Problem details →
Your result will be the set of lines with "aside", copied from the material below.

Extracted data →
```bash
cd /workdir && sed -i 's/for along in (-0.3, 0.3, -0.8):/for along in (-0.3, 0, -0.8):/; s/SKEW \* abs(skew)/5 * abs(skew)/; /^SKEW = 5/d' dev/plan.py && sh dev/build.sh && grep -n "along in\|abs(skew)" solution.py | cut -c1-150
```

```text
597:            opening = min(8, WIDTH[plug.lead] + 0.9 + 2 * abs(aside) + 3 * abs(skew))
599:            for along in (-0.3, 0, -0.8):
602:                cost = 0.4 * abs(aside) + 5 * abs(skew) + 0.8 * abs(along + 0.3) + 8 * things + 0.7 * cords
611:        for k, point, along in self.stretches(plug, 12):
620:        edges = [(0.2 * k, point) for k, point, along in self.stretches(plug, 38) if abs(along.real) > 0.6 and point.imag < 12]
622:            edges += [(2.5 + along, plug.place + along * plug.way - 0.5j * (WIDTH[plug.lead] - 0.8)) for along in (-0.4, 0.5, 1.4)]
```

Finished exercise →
597:            opening = min(8, WIDTH[plug.lead] + 0.9 + 2 * abs(aside) + 3 * abs(skew))
602:                cost = 0.4 * abs(aside) + 5 * abs(skew) + 0.8 * abs(along + 0.3) + 8 * things + 0.7 * cords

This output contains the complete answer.